Seguidamente repete-se a mesma técnica na secção do outro vértice.
. Limpeza da
ferida com iodopovidona de dentro para fora.
. Exploração
da ferida
. Sutura
Eleição do
fio de sutura:
. Para a
cara: fio 5-6/0.
. Para o
couro cabeludo: fio 2-3/0.
. Para o tórax
e costas: fio de 3-4/D.
. Para os
membros superiores: fio 4-5/0.
. Para os
membros inferiores: fio 4/0.
. Para o
tecido celular subcutâneo: vicril ou dexon 3-4/0.
Técnica de
sutura:
. Fechar
primeiro os planos profundos para não deixar cavidades livres onde se
acumulariam hematomas que se poderiam infectar.
. De
seguida, suturar a pele com o menor número de pontos. O nó deve ser apertado
até que os lábios da ferida iniciem o contacto. De seguida faz-se um nó em cada
lado da ferida, de forma a evitar que se exerça demasiada pressão no nó, já que
poderia originar uma área de isquemia e
progredir para uma infecção local.
Tempo
necessário para retirar os pontos:
. Da cara:
4-5 dias.
. Do nariz:
3-5 dias.
. Do
escalpe: 7 dias.
. Das
extremidades: 10-12 dias.
. Do tronco:
6-14 dias.
. Efectuar
profilaxia anti-tetânica se for necessário.
. Colocar
uma compressa e ligadura.
Podem
existir, no entanto situações, em que as
equipas de resgate demoram demasiado tempo, devido ao difícil acesso até à
vítima ou mesmo devido a más condições meteorológicas, ou ainda locais onde não
existam equipas de resgate.
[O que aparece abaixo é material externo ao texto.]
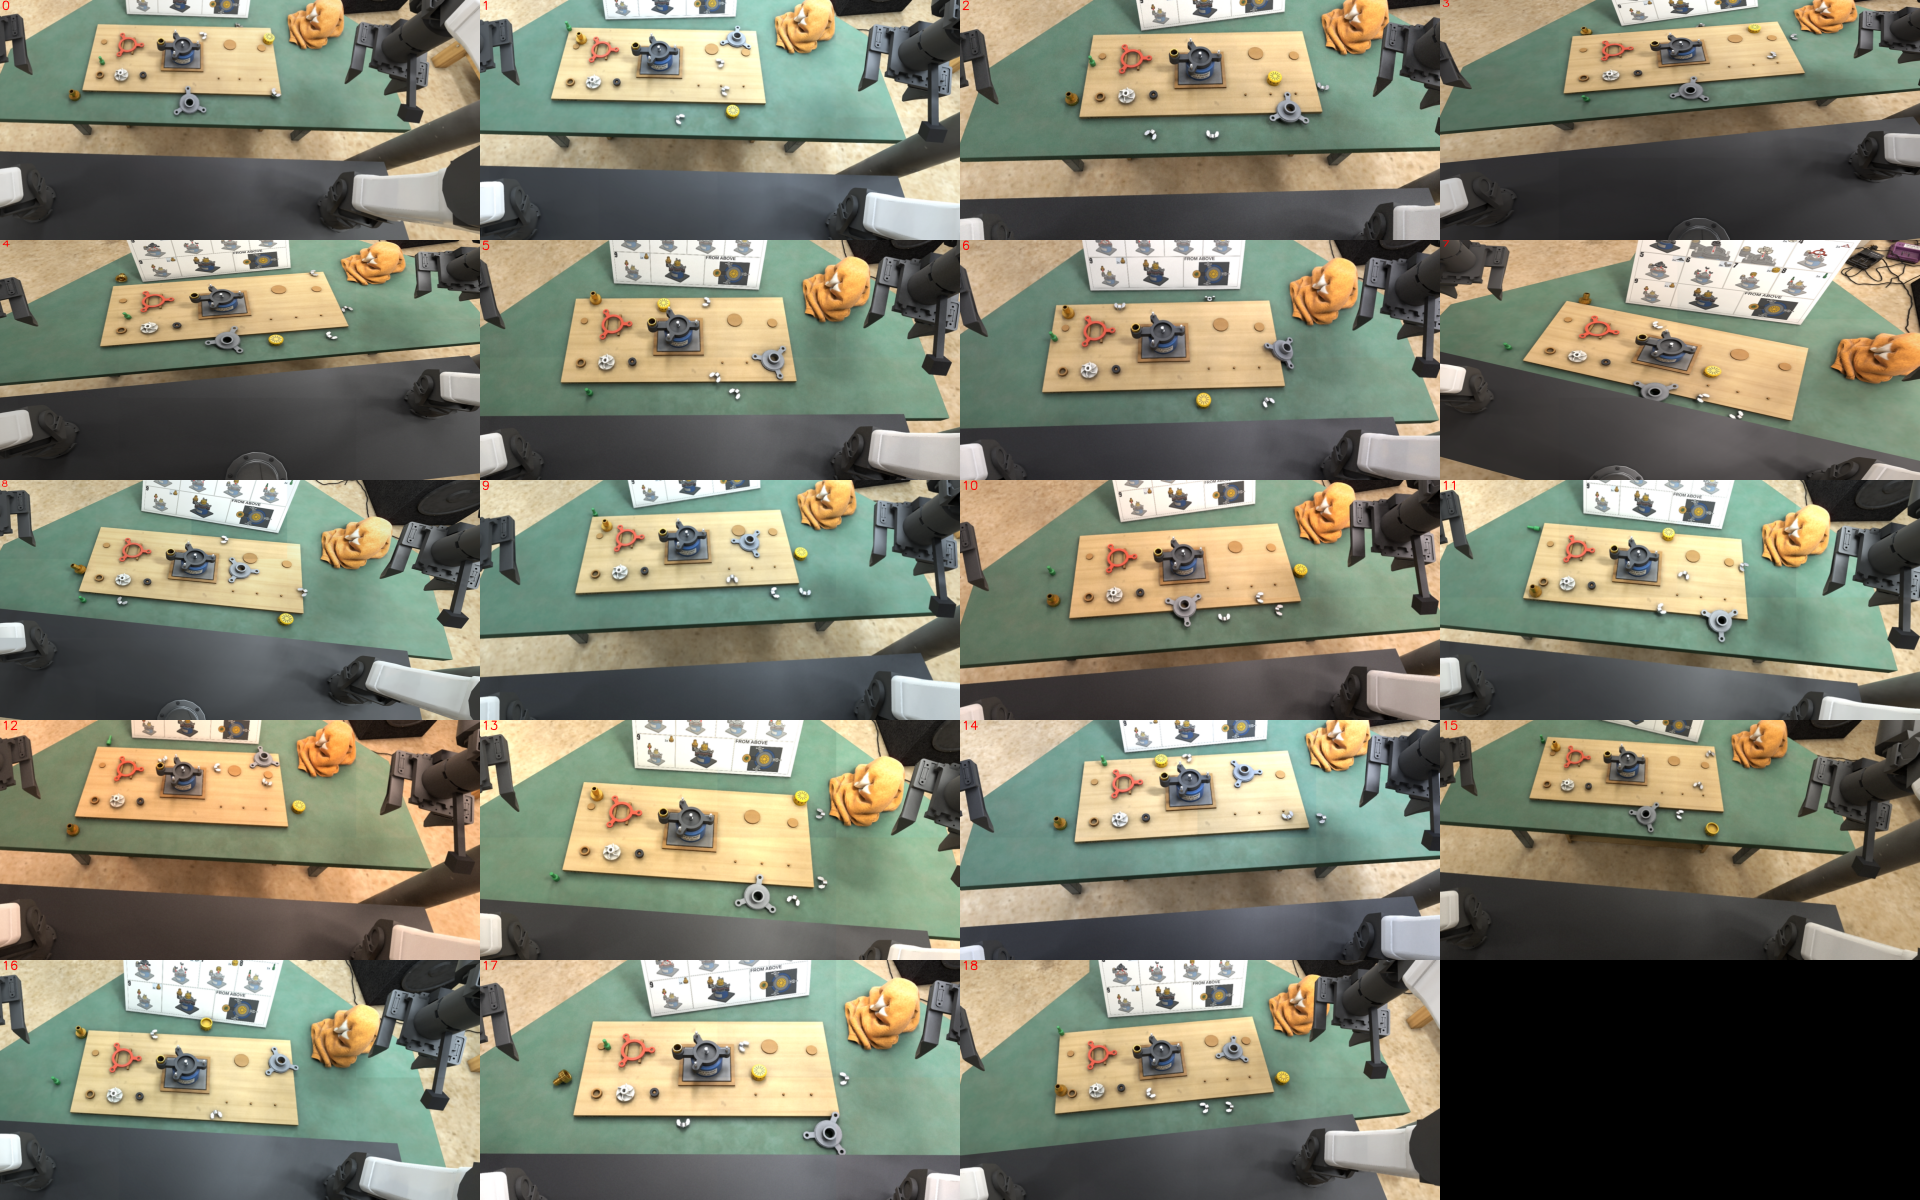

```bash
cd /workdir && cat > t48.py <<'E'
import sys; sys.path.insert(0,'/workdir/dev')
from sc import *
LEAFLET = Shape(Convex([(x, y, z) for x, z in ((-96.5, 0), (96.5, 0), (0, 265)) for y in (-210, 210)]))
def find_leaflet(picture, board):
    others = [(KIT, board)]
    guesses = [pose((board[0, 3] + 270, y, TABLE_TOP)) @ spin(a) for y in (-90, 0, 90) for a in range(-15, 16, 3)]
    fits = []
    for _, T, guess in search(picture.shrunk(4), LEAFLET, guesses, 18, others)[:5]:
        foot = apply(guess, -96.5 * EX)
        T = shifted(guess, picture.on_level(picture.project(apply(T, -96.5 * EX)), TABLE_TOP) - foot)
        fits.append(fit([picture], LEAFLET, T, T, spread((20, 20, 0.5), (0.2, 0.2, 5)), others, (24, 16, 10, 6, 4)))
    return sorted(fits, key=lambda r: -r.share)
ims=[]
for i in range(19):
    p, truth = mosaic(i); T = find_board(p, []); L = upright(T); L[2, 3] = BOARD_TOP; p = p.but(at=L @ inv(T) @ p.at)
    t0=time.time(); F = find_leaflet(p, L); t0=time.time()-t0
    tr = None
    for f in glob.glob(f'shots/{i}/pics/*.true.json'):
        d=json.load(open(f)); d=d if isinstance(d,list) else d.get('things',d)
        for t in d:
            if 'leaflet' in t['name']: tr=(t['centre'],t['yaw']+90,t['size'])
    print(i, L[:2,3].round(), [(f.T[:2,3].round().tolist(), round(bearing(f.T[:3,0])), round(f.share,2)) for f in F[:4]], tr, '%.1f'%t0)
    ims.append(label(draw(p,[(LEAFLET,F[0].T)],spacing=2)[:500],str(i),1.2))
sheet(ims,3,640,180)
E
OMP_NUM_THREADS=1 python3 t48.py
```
Nestes casos o socorrista/montanheiro, com um
mínimo de conhecimentos poderá efectuar uma sutura, mas apenas em casos de
extrema necessidade.
Quando a
ferida é muito profunda e as suturas em borboleta não são suficientes, deve
suturar-se a ferida. Quando uma ferida é fechada, não devem existir bolsas de
ar ou sangue debaixi da pele (A). É necessário um instrumento para segurar a
agulha (um fórceps com um encaixe para agulhas) e material de sutura.
Suturar é
simplesmente coser. Quando se estiver a coser cada um dos pontos deve-se ir até
ao fundo da ferida (B) para evitar o aparecimento de bolsas (C) e para apanhar
quantidades iguais de tecido de cada um dos lados da ferida de modo a alinhar
os bordos desta (D). Para uma sutura mais segura, atam-se com um nó torto.
Dá-se uma laçada sobre o instrumento que
segura a agulha (A), agarra-se o extremo através da laçada (B), aperta-se (C),
dá-se uma volta em torno do instrumento que segura a agulha no sentido oposto
(D), agarra-se o extremo através da laçada (E) e aperta-se bem (F). deixa-se
que os pontos se mantenham por um período de 10 dias e então removem-se com o
auxilio de uma tesoura de pontas finas. Agarra-se o nó com o fórceps e as pinças e puxa-se o ponto
com um puxão firme.
Não será
necessário relembrar que qualquer uma destas situações acarrecta vários riscos
e algum sangue frio. Portanto não se esqueçam de frequentar um curso de
primeiros socorros antes de colocar em práctica qualquer um destes métodos.